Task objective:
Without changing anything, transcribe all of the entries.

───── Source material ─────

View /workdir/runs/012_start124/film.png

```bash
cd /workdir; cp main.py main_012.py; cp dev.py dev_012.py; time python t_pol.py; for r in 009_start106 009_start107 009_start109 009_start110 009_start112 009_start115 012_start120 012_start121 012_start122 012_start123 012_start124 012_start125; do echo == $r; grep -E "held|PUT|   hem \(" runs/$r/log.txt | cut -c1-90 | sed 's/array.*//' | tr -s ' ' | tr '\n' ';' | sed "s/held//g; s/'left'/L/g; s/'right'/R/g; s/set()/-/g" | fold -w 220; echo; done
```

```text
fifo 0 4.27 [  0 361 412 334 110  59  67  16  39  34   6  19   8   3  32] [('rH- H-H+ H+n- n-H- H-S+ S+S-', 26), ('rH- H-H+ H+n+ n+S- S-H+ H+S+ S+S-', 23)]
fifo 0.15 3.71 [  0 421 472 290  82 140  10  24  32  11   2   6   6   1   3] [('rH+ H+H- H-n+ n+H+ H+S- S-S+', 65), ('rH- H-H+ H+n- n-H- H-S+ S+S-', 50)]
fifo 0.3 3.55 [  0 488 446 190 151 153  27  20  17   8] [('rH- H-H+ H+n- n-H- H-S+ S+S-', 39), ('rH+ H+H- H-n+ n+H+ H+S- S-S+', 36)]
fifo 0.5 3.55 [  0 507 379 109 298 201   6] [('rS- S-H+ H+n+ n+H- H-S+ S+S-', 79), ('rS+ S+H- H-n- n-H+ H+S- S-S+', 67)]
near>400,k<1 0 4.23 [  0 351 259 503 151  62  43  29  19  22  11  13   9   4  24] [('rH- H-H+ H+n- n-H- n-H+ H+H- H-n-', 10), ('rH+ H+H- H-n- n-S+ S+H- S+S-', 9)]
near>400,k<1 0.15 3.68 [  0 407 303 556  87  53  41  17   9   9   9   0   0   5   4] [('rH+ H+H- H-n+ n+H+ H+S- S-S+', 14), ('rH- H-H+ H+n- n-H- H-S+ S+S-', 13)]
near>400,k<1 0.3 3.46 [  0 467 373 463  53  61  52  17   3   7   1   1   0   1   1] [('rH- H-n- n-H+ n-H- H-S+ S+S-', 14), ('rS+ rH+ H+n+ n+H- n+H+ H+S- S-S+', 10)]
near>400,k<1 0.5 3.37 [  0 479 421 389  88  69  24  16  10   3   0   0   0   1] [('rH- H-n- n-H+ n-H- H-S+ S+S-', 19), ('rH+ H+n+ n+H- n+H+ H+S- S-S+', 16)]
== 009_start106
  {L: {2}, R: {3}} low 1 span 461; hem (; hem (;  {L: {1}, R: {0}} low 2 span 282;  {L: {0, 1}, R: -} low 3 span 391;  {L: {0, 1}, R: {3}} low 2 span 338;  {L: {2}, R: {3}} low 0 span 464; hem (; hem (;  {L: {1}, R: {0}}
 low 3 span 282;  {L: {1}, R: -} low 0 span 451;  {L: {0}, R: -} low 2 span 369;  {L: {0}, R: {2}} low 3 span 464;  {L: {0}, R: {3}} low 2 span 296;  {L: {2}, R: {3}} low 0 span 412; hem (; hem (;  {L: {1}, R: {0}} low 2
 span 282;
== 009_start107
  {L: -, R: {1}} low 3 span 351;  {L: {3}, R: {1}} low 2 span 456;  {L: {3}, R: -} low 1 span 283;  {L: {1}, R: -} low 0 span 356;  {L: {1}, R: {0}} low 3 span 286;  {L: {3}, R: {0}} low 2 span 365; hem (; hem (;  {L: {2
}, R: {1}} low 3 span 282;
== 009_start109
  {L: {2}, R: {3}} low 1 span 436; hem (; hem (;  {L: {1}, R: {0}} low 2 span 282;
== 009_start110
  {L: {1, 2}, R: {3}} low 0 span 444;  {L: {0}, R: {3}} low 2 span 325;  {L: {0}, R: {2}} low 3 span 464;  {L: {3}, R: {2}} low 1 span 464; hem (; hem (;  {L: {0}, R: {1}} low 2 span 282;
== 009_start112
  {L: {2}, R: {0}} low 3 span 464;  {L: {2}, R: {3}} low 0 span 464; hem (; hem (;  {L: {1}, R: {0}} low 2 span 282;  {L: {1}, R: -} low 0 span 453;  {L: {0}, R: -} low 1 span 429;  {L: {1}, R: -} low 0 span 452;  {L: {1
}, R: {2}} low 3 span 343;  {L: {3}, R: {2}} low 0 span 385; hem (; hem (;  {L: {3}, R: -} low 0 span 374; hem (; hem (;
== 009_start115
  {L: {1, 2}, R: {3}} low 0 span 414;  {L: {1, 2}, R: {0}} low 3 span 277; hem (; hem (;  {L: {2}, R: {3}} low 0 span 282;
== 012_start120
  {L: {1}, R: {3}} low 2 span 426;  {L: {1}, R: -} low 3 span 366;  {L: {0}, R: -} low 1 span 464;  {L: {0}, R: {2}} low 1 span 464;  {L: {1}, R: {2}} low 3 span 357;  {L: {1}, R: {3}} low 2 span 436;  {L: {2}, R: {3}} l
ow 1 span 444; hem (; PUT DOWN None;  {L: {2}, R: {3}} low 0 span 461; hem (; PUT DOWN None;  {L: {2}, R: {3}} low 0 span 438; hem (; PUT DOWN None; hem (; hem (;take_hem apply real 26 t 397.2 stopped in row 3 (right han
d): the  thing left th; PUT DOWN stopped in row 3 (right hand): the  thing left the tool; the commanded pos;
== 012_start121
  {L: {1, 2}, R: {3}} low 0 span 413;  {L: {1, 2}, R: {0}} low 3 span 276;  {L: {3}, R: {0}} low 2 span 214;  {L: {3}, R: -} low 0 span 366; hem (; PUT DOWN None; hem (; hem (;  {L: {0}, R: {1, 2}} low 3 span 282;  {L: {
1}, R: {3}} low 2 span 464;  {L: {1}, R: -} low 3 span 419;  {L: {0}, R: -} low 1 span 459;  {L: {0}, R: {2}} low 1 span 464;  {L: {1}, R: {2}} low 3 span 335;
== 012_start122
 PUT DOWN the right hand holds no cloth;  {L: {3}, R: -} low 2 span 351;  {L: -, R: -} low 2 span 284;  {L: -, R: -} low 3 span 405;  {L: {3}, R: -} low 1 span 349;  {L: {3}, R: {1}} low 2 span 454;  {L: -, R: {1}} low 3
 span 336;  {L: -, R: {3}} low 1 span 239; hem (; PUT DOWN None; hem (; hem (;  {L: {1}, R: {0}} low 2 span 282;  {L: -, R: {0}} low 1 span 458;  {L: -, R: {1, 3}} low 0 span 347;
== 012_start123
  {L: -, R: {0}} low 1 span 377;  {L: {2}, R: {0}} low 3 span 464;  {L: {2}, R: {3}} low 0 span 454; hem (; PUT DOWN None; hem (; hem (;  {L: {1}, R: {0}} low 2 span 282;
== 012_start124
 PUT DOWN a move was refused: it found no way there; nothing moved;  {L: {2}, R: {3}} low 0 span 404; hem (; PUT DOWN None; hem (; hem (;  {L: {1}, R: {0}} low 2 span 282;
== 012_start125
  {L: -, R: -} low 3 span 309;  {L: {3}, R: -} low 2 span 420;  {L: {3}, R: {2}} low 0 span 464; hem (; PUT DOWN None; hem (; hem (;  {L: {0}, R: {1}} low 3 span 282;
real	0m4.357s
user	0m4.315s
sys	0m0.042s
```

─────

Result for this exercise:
View /workdir/runs/012_start124/film.png

```bash
cd /workdir; cp main.py main_012.py; cp dev.py dev_012.py; time python t_pol.py; for r in 009_start106 009_start107 009_start109 009_start110 009_start112 009_start115 012_start120 012_start121 012_start122 012_start123 012_start124 012_start125; do echo == $r; grep -E "held|PUT|   hem \(" runs/$r/log.txt | cut -c1-90 | sed 's/array.*//' | tr -s ' ' | tr '\n' ';' | sed "s/held//g; s/'left'/L/g; s/'right'/R/g; s/set()/-/g" | fold -w 220; echo; done
```

```text
fifo 0 4.27 [  0 361 412 334 110  59  67  16  39  34   6  19   8   3  32] [('rH- H-H+ H+n- n-H- H-S+ S+S-', 26), ('rH- H-H+ H+n+ n+S- S-H+ H+S+ S+S-', 23)]
fifo 0.15 3.71 [  0 421 472 290  82 140  10  24  32  11   2   6   6   1   3] [('rH+ H+H- H-n+ n+H+ H+S- S-S+', 65), ('rH- H-H+ H+n- n-H- H-S+ S+S-', 50)]
fifo 0.3 3.55 [  0 488 446 190 151 153  27  20  17   8] [('rH- H-H+ H+n- n-H- H-S+ S+S-', 39), ('rH+ H+H- H-n+ n+H+ H+S- S-S+', 36)]
fifo 0.5 3.55 [  0 507 379 109 298 201   6] [('rS- S-H+ H+n+ n+H- H-S+ S+S-', 79), ('rS+ S+H- H-n- n-H+ H+S- S-S+', 67)]
near>400,k<1 0 4.23 [  0 351 259 503 151  62  43  29  19  22  11  13   9   4  24] [('rH- H-H+ H+n- n-H- n-H+ H+H- H-n-', 10), ('rH+ H+H- H-n- n-S+ S+H- S+S-', 9)]
near>400,k<1 0.15 3.68 [  0 407 303 556  87  53  41  17   9   9   9   0   0   5   4] [('rH+ H+H- H-n+ n+H+ H+S- S-S+', 14), ('rH- H-H+ H+n- n-H- H-S+ S+S-', 13)]
near>400,k<1 0.3 3.46 [  0 467 373 463  53  61  52  17   3   7   1   1   0   1   1] [('rH- H-n- n-H+ n-H- H-S+ S+S-', 14), ('rS+ rH+ H+n+ n+H- n+H+ H+S- S-S+', 10)]
near>400,k<1 0.5 3.37 [  0 479 421 389  88  69  24  16  10   3   0   0   0   1] [('rH- H-n- n-H+ n-H- H-S+ S+S-', 19), ('rH+ H+n+ n+H- n+H+ H+S- S-S+', 16)]
== 009_start106
  {L: {2}, R: {3}} low 1 span 461; hem (; hem (;  {L: {1}, R: {0}} low 2 span 282;  {L: {0, 1}, R: -} low 3 span 391;  {L: {0, 1}, R: {3}} low 2 span 338;  {L: {2}, R: {3}} low 0 span 464; hem (; hem (;  {L: {1}, R: {0}}
 low 3 span 282;  {L: {1}, R: -} low 0 span 451;  {L: {0}, R: -} low 2 span 369;  {L: {0}, R: {2}} low 3 span 464;  {L: {0}, R: {3}} low 2 span 296;  {L: {2}, R: {3}} low 0 span 412; hem (; hem (;  {L: {1}, R: {0}} low 2
 span 282;
== 009_start107
  {L: -, R: {1}} low 3 span 351;  {L: {3}, R: {1}} low 2 span 456;  {L: {3}, R: -} low 1 span 283;  {L: {1}, R: -} low 0 span 356;  {L: {1}, R: {0}} low 3 span 286;  {L: {3}, R: {0}} low 2 span 365; hem (; hem (;  {L: {2
}, R: {1}} low 3 span 282;
== 009_start109
  {L: {2}, R: {3}} low 1 span 436; hem (; hem (;  {L: {1}, R: {0}} low 2 span 282;
== 009_start110
  {L: {1, 2}, R: {3}} low 0 span 444;  {L: {0}, R: {3}} low 2 span 325;  {L: {0}, R: {2}} low 3 span 464;  {L: {3}, R: {2}} low 1 span 464; hem (; hem (;  {L: {0}, R: {1}} low 2 span 282;
== 009_start112
  {L: {2}, R: {0}} low 3 span 464;  {L: {2}, R: {3}} low 0 span 464; hem (; hem (;  {L: {1}, R: {0}} low 2 span 282;  {L: {1}, R: -} low 0 span 453;  {L: {0}, R: -} low 1 span 429;  {L: {1}, R: -} low 0 span 452;  {L: {1
}, R: {2}} low 3 span 343;  {L: {3}, R: {2}} low 0 span 385; hem (; hem (;  {L: {3}, R: -} low 0 span 374; hem (; hem (;
== 009_start115
  {L: {1, 2}, R: {3}} low 0 span 414;  {L: {1, 2}, R: {0}} low 3 span 277; hem (; hem (;  {L: {2}, R: {3}} low 0 span 282;
== 012_start120
  {L: {1}, R: {3}} low 2 span 426;  {L: {1}, R: -} low 3 span 366;  {L: {0}, R: -} low 1 span 464;  {L: {0}, R: {2}} low 1 span 464;  {L: {1}, R: {2}} low 3 span 357;  {L: {1}, R: {3}} low 2 span 436;  {L: {2}, R: {3}} l
ow 1 span 444; hem (; PUT DOWN None;  {L: {2}, R: {3}} low 0 span 461; hem (; PUT DOWN None;  {L: {2}, R: {3}} low 0 span 438; hem (; PUT DOWN None; hem (; hem (;take_hem apply real 26 t 397.2 stopped in row 3 (right han
d): the  thing left th; PUT DOWN stopped in row 3 (right hand): the  thing left the tool; the commanded pos;
== 012_start121
  {L: {1, 2}, R: {3}} low 0 span 413;  {L: {1, 2}, R: {0}} low 3 span 276;  {L: {3}, R: {0}} low 2 span 214;  {L: {3}, R: -} low 0 span 366; hem (; PUT DOWN None; hem (; hem (;  {L: {0}, R: {1, 2}} low 3 span 282;  {L: {
1}, R: {3}} low 2 span 464;  {L: {1}, R: -} low 3 span 419;  {L: {0}, R: -} low 1 span 459;  {L: {0}, R: {2}} low 1 span 464;  {L: {1}, R: {2}} low 3 span 335;
== 012_start122
 PUT DOWN the right hand holds no cloth;  {L: {3}, R: -} low 2 span 351;  {L: -, R: -} low 2 span 284;  {L: -, R: -} low 3 span 405;  {L: {3}, R: -} low 1 span 349;  {L: {3}, R: {1}} low 2 span 454;  {L: -, R: {1}} low 3
 span 336;  {L: -, R: {3}} low 1 span 239; hem (; PUT DOWN None; hem (; hem (;  {L: {1}, R: {0}} low 2 span 282;  {L: -, R: {0}} low 1 span 458;  {L: -, R: {1, 3}} low 0 span 347;
== 012_start123
  {L: -, R: {0}} low 1 span 377;  {L: {2}, R: {0}} low 3 span 464;  {L: {2}, R: {3}} low 0 span 454; hem (; PUT DOWN None; hem (; hem (;  {L: {1}, R: {0}} low 2 span 282;
== 012_start124
 PUT DOWN a move was refused: it found no way there; nothing moved;  {L: {2}, R: {3}} low 0 span 404; hem (; PUT DOWN None; hem (; hem (;  {L: {1}, R: {0}} low 2 span 282;
== 012_start125
  {L: -, R: -} low 3 span 309;  {L: {3}, R: -} low 2 span 420;  {L: {3}, R: {2}} low 0 span 464; hem (; PUT DOWN None; hem (; hem (;  {L: {0}, R: {1}} low 3 span 282;
real	0m4.357s
user	0m4.315s
sys	0m0.042s
```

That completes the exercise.